NYPA noted that there is not enough roof space or appropriate acreage in Albany and that the option does not provide heat for solar photovoltaic as issues. At the simplest level if we assume 0.75 kWH per day per square yard of solar photovoltaic, then you would need 84 acres of space for enough PV cells so I have to agree with the NYPA space argument. Furthermore that is the minimum level needed because PV output varies over the year. In order to do the calculation correctly you would need to match the PV output with the actual daily and seasonal load curves. In any event you would still need to provide energy for heating and that requirement is exacerbated by the fact that the fact that when you need the heat the most the solar energy is lowest.
With regards to solar thermal, NYPA noted that the technology cannot generate steam, space is an issue and it does not provide electricity. If your only requirement is hot water then solar thermal may have value but in this case I agree with NYPA. To use solar thermal for heating you would have to replace the existing heating system, you need the solar thermal collectors contiguous to the facility so space is an even bigger constraint, and the peak need for energy is in winter when the solar energy available is lowest. The final nail in the coffin is that this option does not provide electricity.

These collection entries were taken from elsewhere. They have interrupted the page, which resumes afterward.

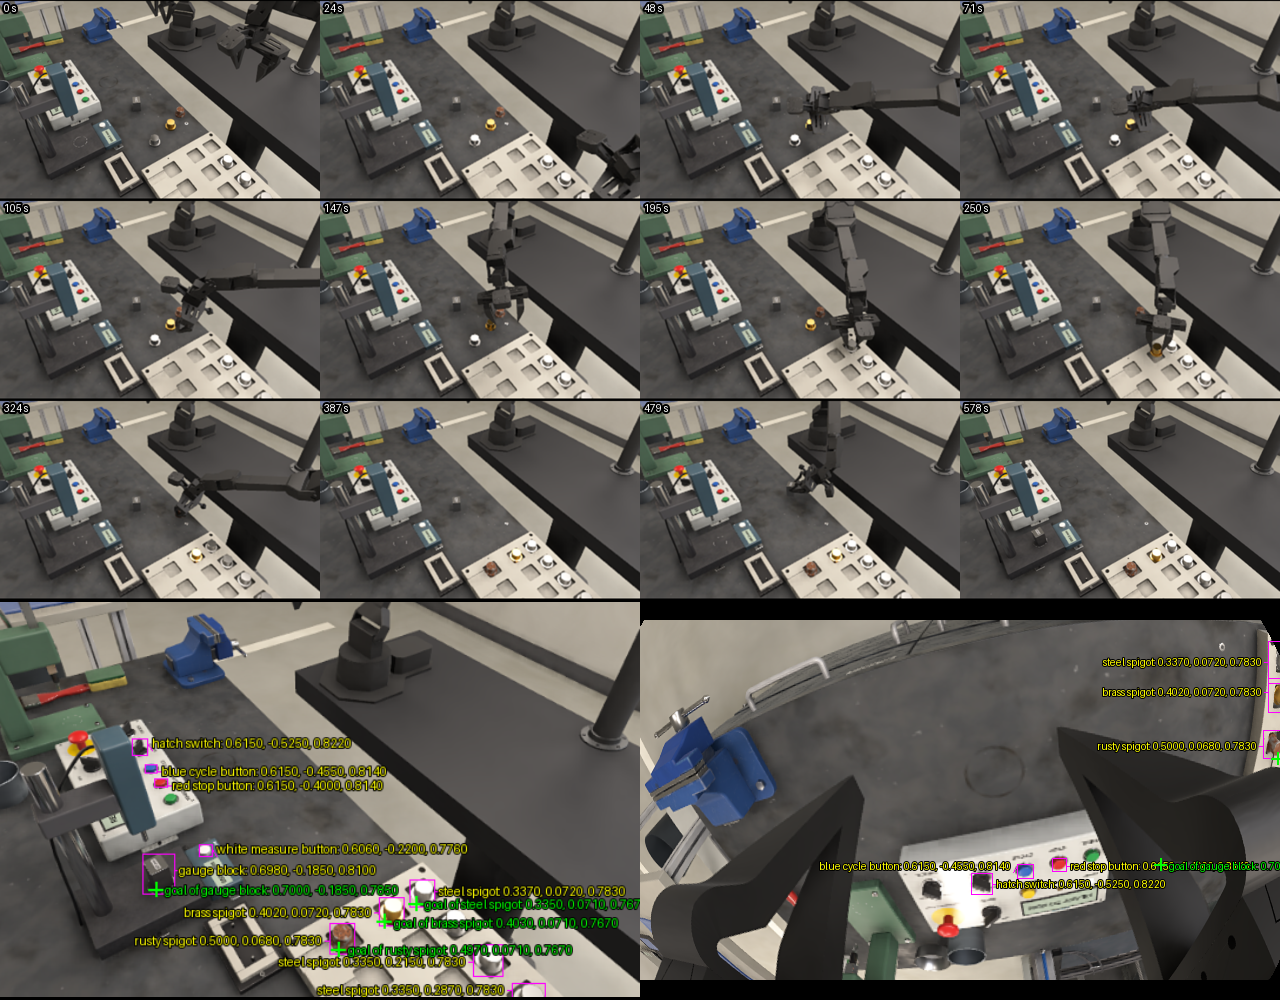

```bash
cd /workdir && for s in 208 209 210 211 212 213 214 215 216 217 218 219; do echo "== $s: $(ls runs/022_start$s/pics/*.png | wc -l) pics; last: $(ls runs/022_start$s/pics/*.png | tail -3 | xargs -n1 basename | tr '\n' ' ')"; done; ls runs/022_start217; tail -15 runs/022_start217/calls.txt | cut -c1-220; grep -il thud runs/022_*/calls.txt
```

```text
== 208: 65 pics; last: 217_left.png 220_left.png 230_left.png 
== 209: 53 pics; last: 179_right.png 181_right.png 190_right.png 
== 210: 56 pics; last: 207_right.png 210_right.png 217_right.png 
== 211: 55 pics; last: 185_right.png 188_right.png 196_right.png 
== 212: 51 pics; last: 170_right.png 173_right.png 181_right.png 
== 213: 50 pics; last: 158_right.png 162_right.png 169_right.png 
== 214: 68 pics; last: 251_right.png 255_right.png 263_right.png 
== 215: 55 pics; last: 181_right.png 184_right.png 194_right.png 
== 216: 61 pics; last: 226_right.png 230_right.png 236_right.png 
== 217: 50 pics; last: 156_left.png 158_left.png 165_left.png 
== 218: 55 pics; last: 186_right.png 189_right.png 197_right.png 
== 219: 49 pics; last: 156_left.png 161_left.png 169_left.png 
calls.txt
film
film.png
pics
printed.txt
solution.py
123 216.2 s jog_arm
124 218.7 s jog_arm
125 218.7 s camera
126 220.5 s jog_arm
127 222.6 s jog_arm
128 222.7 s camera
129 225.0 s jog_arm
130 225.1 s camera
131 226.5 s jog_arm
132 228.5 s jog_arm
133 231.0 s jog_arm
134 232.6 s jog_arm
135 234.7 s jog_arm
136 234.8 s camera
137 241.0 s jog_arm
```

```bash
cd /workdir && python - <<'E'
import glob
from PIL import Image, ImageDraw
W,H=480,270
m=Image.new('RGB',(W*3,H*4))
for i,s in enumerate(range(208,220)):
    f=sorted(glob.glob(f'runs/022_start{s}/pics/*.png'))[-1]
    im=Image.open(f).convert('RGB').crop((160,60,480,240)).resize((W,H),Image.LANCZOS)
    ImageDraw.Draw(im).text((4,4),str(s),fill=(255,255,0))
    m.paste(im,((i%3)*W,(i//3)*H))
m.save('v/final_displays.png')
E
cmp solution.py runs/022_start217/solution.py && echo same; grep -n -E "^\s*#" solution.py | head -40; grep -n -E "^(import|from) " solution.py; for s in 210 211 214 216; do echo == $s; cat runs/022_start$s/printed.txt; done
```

Geothermal has two flaws. In the first place it cannot generate steam heat so that means that the existing heating system cannot be used. Secondly, it does not produce electricity.
NYPA noted that wind power is hard to site in urban areas, has safety issues in urban areas, and noted that the area does not have enough wind potential for the project. In addition they could have noted that wind does not produce steam so the heating system would have to be changed.
The press release course of action notes:
NYPA will engage community stakeholders, energy experts, and community advocacy organizations to examine renewable options including large scale net metering for solar and wind inputs. The Authority will further assess the feasibility of incorporating any renewable energy options as part of a proposed locally-sourced mini-power grid. The grid will be connected to the statewide grid, and also be able to operate independently, to power the Governor Nelson A. Rockefeller Empire State Plaza in Albany. The goal for the proposed project is to be able to supply 90 percent of the power for the 98-acre downtown Albany complex and be able to save the Plaza an estimated $2.7 million in annual energy costs.
In my opinion, this will be difficult to justify and meet the criteria listed. The ultimate problem is that renewable energy is intermittent and diffuse. Any meaningful renewable energy component to this project will have to include storage to address intermittency or it is simply a virtue signaling symbolic gesture. As noted by NYPA and confirmed in my simple estimates, renewable energy’s Achilles Heel of diffusivity means that in order to include any substantive wind or solar it will have to be collected beyond the Empire State Plaza boundary. When that happens the goal of being able to operate independently is contradicted because the existing grid will be used to transmit the power.
Judith Enck, the former EPA regional administrator for the Obama administration claims “If the state of New York is serious about climate change, it has to stop investing in fossil fuels.” While for this particular project I concede that it is technologically feasible to use renewable energy I don’t see how it could be implemented without substantially higher costs to address intermittency with storage and without contradicting the basic tenet that it will be able to operate independently. NYPA is a New York agency controlled by the Governor. It will be interesting to see how the short-comings of renewable energy are reconciled with the reality of the electrical and heating needs of the Empire State Plaza.